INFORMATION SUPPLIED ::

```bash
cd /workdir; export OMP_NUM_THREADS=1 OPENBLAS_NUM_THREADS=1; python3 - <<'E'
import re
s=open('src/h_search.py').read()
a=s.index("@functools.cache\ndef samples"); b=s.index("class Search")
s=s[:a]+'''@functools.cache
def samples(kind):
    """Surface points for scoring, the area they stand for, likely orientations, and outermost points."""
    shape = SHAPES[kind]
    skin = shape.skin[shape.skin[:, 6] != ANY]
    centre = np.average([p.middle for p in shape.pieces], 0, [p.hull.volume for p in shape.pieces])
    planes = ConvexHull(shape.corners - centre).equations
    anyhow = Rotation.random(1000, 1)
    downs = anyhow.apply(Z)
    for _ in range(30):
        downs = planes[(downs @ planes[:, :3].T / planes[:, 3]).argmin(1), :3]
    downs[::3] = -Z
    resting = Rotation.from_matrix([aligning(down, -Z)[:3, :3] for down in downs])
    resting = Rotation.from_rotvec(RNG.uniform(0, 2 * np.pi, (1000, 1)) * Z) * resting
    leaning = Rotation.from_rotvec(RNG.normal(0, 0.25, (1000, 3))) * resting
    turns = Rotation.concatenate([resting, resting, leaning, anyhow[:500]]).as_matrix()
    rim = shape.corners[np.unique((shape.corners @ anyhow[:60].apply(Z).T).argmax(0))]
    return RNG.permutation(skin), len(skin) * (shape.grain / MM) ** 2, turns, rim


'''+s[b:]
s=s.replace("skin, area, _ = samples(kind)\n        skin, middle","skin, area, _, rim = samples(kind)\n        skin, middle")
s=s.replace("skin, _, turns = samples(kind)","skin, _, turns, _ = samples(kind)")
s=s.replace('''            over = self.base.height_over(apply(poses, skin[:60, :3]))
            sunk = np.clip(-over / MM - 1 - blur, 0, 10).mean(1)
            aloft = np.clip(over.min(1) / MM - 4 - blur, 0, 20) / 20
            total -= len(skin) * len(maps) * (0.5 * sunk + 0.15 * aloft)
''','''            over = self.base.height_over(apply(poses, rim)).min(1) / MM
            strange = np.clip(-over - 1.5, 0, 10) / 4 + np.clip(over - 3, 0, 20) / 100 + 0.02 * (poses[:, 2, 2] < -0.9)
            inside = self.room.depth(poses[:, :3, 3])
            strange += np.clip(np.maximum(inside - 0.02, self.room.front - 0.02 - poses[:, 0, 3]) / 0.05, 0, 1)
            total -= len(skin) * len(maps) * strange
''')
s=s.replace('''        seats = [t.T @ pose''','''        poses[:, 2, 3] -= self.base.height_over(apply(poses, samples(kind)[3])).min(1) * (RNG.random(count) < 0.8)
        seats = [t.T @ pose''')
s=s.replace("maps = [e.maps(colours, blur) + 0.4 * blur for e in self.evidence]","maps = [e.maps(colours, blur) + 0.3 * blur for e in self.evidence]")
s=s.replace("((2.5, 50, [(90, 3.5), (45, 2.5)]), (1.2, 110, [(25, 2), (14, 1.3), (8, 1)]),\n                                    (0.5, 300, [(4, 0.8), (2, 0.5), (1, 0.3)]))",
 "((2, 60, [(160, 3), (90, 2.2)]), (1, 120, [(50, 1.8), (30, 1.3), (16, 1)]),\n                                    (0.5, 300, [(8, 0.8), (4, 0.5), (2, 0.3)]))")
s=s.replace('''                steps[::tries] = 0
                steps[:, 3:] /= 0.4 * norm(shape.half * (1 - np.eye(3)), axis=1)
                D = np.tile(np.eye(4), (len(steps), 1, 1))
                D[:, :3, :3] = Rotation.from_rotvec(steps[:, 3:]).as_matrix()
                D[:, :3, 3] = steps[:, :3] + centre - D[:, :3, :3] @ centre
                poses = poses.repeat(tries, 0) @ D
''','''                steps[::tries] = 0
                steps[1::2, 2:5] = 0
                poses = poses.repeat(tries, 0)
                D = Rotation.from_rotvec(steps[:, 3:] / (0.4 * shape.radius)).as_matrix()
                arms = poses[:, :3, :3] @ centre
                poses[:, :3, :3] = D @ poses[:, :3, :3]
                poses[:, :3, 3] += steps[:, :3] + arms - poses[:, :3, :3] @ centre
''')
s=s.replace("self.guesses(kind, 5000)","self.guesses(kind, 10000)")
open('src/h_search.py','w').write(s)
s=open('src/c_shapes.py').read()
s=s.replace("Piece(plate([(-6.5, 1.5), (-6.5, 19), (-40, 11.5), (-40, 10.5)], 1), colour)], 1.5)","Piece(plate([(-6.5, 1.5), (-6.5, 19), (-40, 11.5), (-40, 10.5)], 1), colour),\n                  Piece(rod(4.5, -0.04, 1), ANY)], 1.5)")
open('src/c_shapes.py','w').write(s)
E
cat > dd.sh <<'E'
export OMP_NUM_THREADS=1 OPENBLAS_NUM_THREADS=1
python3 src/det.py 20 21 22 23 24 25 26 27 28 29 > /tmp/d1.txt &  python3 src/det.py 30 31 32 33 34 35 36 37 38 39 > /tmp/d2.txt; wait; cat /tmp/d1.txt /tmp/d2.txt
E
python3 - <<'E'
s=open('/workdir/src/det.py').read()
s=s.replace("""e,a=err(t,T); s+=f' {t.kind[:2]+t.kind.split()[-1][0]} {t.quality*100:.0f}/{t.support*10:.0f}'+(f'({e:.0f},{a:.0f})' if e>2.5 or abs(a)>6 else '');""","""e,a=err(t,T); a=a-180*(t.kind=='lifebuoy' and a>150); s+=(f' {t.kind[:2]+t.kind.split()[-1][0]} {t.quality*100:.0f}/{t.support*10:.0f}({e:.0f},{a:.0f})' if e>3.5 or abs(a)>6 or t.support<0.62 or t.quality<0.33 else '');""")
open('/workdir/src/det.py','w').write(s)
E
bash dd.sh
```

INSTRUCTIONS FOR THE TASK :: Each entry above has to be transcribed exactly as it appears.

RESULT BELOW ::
```bash
cd /workdir; export OMP_NUM_THREADS=1 OPENBLAS_NUM_THREADS=1; python3 - <<'E'
import re
s=open('src/h_search.py').read()
a=s.index("@functools.cache\ndef samples"); b=s.index("class Search")
s=s[:a]+'''@functools.cache
def samples(kind):
    """Surface points for scoring, the area they stand for, likely orientations, and outermost points."""
    shape = SHAPES[kind]
    skin = shape.skin[shape.skin[:, 6] != ANY]
    centre = np.average([p.middle for p in shape.pieces], 0, [p.hull.volume for p in shape.pieces])
    planes = ConvexHull(shape.corners - centre).equations
    anyhow = Rotation.random(1000, 1)
    downs = anyhow.apply(Z)
    for _ in range(30):
        downs = planes[(downs @ planes[:, :3].T / planes[:, 3]).argmin(1), :3]
    downs[::3] = -Z
    resting = Rotation.from_matrix([aligning(down, -Z)[:3, :3] for down in downs])
    resting = Rotation.from_rotvec(RNG.uniform(0, 2 * np.pi, (1000, 1)) * Z) * resting
    leaning = Rotation.from_rotvec(RNG.normal(0, 0.25, (1000, 3))) * resting
    turns = Rotation.concatenate([resting, resting, leaning, anyhow[:500]]).as_matrix()
    rim = shape.corners[np.unique((shape.corners @ anyhow[:60].apply(Z).T).argmax(0))]
    return RNG.permutation(skin), len(skin) * (shape.grain / MM) ** 2, turns, rim


'''+s[b:]
s=s.replace("skin, area, _ = samples(kind)\n        skin, middle","skin, area, _, rim = samples(kind)\n        skin, middle")
s=s.replace("skin, _, turns = samples(kind)","skin, _, turns, _ = samples(kind)")
s=s.replace('''            over = self.base.height_over(apply(poses, skin[:60, :3]))
            sunk = np.clip(-over / MM - 1 - blur, 0, 10).mean(1)
            aloft = np.clip(over.min(1) / MM - 4 - blur, 0, 20) / 20
            total -= len(skin) * len(maps) * (0.5 * sunk + 0.15 * aloft)
''','''            over = self.base.height_over(apply(poses, rim)).min(1) / MM
            strange = np.clip(-over - 1.5, 0, 10) / 4 + np.clip(over - 3, 0, 20) / 100 + 0.02 * (poses[:, 2, 2] < -0.9)
            inside = self.room.depth(poses[:, :3, 3])
            strange += np.clip(np.maximum(inside - 0.02, self.room.front - 0.02 - poses[:, 0, 3]) / 0.05, 0, 1)
            total -= len(skin) * len(maps) * strange
''')
s=s.replace('''        seats = [t.T @ pose''','''        poses[:, 2, 3] -= self.base.height_over(apply(poses, samples(kind)[3])).min(1) * (RNG.random(count) < 0.8)
        seats = [t.T @ pose''')
s=s.replace("maps = [e.maps(colours, blur) + 0.4 * blur for e in self.evidence]","maps = [e.maps(colours, blur) + 0.3 * blur for e in self.evidence]")
s=s.replace("((2.5, 50, [(90, 3.5), (45, 2.5)]), (1.2, 110, [(25, 2), (14, 1.3), (8, 1)]),\n                                    (0.5, 300, [(4, 0.8), (2, 0.5), (1, 0.3)]))",
 "((2, 60, [(160, 3), (90, 2.2)]), (1, 120, [(50, 1.8), (30, 1.3), (16, 1)]),\n                                    (0.5, 300, [(8, 0.8), (4, 0.5), (2, 0.3)]))")
s=s.replace('''                steps[::tries] = 0
                steps[:, 3:] /= 0.4 * norm(shape.half * (1 - np.eye(3)), axis=1)
                D = np.tile(np.eye(4), (len(steps), 1, 1))
                D[:, :3, :3] = Rotation.from_rotvec(steps[:, 3:]).as_matrix()
                D[:, :3, 3] = steps[:, :3] + centre - D[:, :3, :3] @ centre
                poses = poses.repeat(tries, 0) @ D
''','''                steps[::tries] = 0
                steps[1::2, 2:5] = 0
                poses = poses.repeat(tries, 0)
                D = Rotation.from_rotvec(steps[:, 3:] / (0.4 * shape.radius)).as_matrix()
                arms = poses[:, :3, :3] @ centre
                poses[:, :3, :3] = D @ poses[:, :3, :3]
                poses[:, :3, 3] += steps[:, :3] + arms - poses[:, :3, :3] @ centre
''')
s=s.replace("self.guesses(kind, 5000)","self.guesses(kind, 10000)")
open('src/h_search.py','w').write(s)
s=open('src/c_shapes.py').read()
s=s.replace("Piece(plate([(-6.5, 1.5), (-6.5, 19), (-40, 11.5), (-40, 10.5)], 1), colour)], 1.5)","Piece(plate([(-6.5, 1.5), (-6.5, 19), (-40, 11.5), (-40, 10.5)], 1), colour),\n                  Piece(rod(4.5, -0.04, 1), ANY)], 1.5)")
open('src/c_shapes.py','w').write(s)
E
cat > dd.sh <<'E'
export OMP_NUM_THREADS=1 OPENBLAS_NUM_THREADS=1
python3 src/det.py 20 21 22 23 24 25 26 27 28 29 > /tmp/d1.txt &  python3 src/det.py 30 31 32 33 34 35 36 37 38 39 > /tmp/d2.txt; wait; cat /tmp/d1.txt /tmp/d2.txt
E
python3 - <<'E'
s=open('/workdir/src/det.py').read()
s=s.replace("""e,a=err(t,T); s+=f' {t.kind[:2]+t.kind.split()[-1][0]} {t.quality*100:.0f}/{t.support*10:.0f}'+(f'({e:.0f},{a:.0f})' if e>2.5 or abs(a)>6 else '');""","""e,a=err(t,T); a=a-180*(t.kind=='lifebuoy' and a>150); s+=(f' {t.kind[:2]+t.kind.split()[-1][0]} {t.quality*100:.0f}/{t.support*10:.0f}({e:.0f},{a:.0f})' if e>3.5 or abs(a)>6 or t.support<0.62 or t.quality<0.33 else '');""")
open('/workdir/src/det.py','w').write(s)
E
bash dd.sh
```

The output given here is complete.